Akt Activation Regulates Macrophage Survival and Differentiation: Role of M-CSF and Endogenous ROS.

Previous reports from our laboratory showed M-CSF promotes PI 3-kinase activation resulting in the production of reactive oxygen species (ROS) and PI 3-kinase inhibitors, and the antioxidants diphenyleneiodonium (DPI) and n-acetyl cysteine (NAC) suppressed M-CSF-stimulated Erk activation. In this study, we hypothesized that M-CSF-induced generation of ROS affected Akt1 activation and sought to define the role of Akt1 in monocyte/macrophage survival and differentiation. We found that the production of ROS following M-CSF-treatment was inhibited by the antioxidant DPI. The addition of either DPI or NAC to the monocytes in the presence of M-CSF resulted in decrease cell survival as measured by Annexin V/PI and DNA fragmentation. In the cells treated with the antioxidants, there was a reduction in pAKT protein levels compared to M-CSF alone treatment suggesting that ROS contributed to Akt activity and cell survival. Macrophages from p47^{phox −/−} mice, lacking a key component of the NADPH oxidase complex required for ROS generation were examined for M-CSF-induced survival and Akt1 activation.
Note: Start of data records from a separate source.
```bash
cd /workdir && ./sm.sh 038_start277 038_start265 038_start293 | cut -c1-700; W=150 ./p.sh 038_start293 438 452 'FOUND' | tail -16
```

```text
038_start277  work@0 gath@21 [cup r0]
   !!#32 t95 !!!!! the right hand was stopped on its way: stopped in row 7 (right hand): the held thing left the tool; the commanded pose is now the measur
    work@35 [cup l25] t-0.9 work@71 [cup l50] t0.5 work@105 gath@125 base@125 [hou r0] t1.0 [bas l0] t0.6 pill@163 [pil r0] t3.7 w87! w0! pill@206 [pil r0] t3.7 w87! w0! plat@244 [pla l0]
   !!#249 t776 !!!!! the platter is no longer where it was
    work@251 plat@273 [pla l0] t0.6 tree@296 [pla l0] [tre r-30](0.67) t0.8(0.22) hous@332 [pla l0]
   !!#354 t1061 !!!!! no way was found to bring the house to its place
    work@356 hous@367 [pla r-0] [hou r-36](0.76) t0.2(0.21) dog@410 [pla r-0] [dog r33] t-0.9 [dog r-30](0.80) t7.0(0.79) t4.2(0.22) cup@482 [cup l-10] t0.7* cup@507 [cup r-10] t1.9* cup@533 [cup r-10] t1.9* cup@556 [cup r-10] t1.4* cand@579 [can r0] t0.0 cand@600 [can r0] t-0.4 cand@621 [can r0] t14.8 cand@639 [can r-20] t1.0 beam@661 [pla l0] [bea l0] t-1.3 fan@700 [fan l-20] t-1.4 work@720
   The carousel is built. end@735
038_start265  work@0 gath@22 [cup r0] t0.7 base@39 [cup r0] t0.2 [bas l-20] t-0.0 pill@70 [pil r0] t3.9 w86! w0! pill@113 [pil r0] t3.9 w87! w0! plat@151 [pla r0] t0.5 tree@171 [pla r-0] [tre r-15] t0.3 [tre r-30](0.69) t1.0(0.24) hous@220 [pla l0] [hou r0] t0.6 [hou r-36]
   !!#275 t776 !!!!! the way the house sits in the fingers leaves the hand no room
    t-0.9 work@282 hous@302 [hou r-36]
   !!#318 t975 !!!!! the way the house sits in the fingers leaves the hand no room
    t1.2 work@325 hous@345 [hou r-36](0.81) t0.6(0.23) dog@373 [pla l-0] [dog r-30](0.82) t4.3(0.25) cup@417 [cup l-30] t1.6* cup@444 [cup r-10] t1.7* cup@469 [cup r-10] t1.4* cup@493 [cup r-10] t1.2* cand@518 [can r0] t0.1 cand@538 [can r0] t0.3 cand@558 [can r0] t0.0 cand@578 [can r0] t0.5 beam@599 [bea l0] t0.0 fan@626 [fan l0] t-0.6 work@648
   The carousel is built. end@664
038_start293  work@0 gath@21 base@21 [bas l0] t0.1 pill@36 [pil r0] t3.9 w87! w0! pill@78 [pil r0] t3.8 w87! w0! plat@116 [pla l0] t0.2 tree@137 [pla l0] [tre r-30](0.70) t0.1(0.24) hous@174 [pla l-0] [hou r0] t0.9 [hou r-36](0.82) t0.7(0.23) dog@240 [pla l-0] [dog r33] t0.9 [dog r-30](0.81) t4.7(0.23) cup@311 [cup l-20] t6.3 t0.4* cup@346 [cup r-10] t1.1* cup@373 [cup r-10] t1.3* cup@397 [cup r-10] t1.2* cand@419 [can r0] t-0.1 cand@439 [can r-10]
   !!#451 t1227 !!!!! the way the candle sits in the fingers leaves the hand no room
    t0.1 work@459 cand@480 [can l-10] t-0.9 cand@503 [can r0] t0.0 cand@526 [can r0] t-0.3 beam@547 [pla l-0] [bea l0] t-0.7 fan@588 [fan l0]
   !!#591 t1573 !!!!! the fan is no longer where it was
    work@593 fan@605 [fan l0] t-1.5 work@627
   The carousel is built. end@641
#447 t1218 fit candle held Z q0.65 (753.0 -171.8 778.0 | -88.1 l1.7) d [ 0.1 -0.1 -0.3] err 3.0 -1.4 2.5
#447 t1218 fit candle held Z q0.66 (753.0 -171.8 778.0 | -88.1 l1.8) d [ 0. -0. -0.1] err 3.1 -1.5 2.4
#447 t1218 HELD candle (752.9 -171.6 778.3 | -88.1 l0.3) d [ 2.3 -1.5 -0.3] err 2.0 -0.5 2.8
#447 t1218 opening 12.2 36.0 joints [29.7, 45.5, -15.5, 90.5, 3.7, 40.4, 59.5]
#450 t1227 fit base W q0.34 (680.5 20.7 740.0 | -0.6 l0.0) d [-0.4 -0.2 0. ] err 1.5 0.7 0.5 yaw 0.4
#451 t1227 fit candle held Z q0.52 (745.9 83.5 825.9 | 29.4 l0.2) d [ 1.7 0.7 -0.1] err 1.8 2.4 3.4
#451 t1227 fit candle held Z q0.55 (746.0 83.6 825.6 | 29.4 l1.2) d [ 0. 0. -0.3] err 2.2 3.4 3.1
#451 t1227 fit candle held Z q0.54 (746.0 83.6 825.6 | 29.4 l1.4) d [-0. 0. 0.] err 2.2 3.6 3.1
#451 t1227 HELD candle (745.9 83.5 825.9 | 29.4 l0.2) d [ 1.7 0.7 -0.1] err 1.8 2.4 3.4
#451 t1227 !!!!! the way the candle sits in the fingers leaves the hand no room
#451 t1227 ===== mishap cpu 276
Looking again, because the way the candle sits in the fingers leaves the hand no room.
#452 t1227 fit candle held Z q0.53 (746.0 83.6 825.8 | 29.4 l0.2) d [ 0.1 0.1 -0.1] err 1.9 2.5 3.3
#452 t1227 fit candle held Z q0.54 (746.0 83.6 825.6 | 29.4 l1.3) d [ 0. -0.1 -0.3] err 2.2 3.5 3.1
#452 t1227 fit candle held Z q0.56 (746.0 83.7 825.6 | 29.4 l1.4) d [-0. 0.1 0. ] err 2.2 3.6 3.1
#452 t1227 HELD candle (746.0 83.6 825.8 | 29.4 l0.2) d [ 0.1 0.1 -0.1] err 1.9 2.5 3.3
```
Bone marrow macrophages from p47^{phox −/ −} mice and wild type (WT) littermates were isolated and differentiated in RPMI-1640 medium in the presence of 20 ng/ml of M-CSF for 5 days. We observed a reduction in Akt1 phosphorylation, cellular survival and increase in apoptosis measured by Annexin V/PI staining in p47^{phox −/ −} macrophages compared to WT controls.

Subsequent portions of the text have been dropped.